Descriptive statistics were used to present the participants’ baseline characteristics. Parametric variables were reported as means ± standard deviations while non-parametric variables were reported as medians [interquartile ranges (IQR)]. To compare participants’ baseline characteristics between the training and validation dataset, Kruskal–Wallis H test was performed on non-parametric variables and chi-square test on categorical variables.

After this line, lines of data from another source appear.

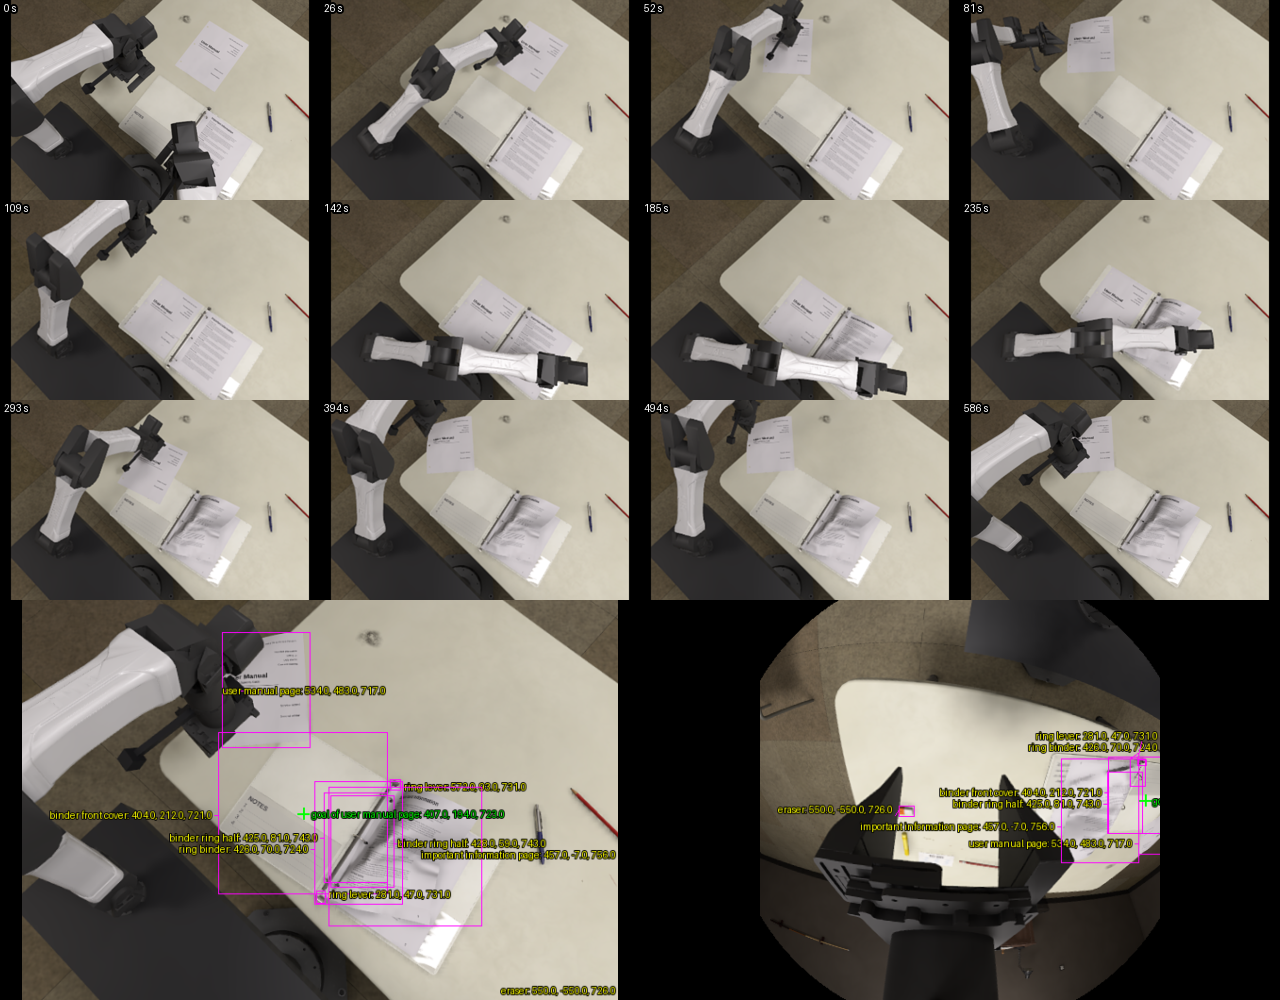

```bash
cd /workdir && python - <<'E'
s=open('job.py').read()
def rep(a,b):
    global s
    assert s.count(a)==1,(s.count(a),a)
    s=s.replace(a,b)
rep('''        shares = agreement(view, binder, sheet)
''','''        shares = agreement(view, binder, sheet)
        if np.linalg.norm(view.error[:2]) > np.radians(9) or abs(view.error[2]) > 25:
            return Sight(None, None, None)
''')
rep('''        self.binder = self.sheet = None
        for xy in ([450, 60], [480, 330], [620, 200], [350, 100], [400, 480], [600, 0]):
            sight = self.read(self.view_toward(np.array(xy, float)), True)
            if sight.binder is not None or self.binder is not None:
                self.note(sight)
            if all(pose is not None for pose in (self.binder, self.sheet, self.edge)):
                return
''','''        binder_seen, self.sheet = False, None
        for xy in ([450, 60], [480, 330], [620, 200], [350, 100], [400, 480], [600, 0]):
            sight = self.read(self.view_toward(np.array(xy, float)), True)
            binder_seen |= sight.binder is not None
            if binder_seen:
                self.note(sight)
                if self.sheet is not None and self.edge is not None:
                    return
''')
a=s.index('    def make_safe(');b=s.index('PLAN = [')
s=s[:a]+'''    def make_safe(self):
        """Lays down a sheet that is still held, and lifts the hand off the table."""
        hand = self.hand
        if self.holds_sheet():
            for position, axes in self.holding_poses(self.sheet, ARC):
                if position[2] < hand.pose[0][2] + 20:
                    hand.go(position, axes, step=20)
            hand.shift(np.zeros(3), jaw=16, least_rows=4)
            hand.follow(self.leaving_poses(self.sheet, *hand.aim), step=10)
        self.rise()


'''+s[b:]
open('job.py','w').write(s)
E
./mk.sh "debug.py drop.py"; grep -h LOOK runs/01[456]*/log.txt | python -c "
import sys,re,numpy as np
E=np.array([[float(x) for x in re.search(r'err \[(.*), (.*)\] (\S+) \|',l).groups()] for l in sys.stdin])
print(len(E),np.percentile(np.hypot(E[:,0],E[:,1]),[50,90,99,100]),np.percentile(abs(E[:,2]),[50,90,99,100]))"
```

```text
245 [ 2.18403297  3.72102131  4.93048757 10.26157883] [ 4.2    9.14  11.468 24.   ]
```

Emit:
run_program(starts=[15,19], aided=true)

The performance of each model in identifying the corresponding outcomes (SBHF, DD, reduced GLS and LVH) among the training and validation dataset were reported using the area under the receiver operating characteristics (ROC) curve (AUC). The optimal threshold for the machine learning model was set as 0.5 to identify the model’s sensitivity and specificity. The performance of NT-proBNP and ARIC HF risk score in identifying the outcomes among participants from the validation dataset was also evaluated and compared using the AUC. The optimal cut-off value for NT-proBNP and ARIC HF was identified using Youden’s Index and the accuracy in identifying participants with each outcome was demonstrated.

A p-value of < 0.05 was considered statistically significant for all analyses. Analyses were conducted using Stata 17.0 (StataCorp, College Station, Texas, USA) and Python (Python Software Foundation).

Results

Patient characteristics

The training (n = 178) and validation (n = 97) datasets comprised elderly patients with T2DM and risk factors, but participants from the training dataset were older, at higher risk of comorbidity and HF, and had a stronger family history of CAD and HF than in the validation dataset (Table 1). Participants from the training dataset had higher NT-proBNP, higher left ventricular mass index, and marginally worse cardiac function. Participants from the training dataset were also shown to have a higher risk of HF incidence given the significantly greater ARIC HF risk score than the validation dataset.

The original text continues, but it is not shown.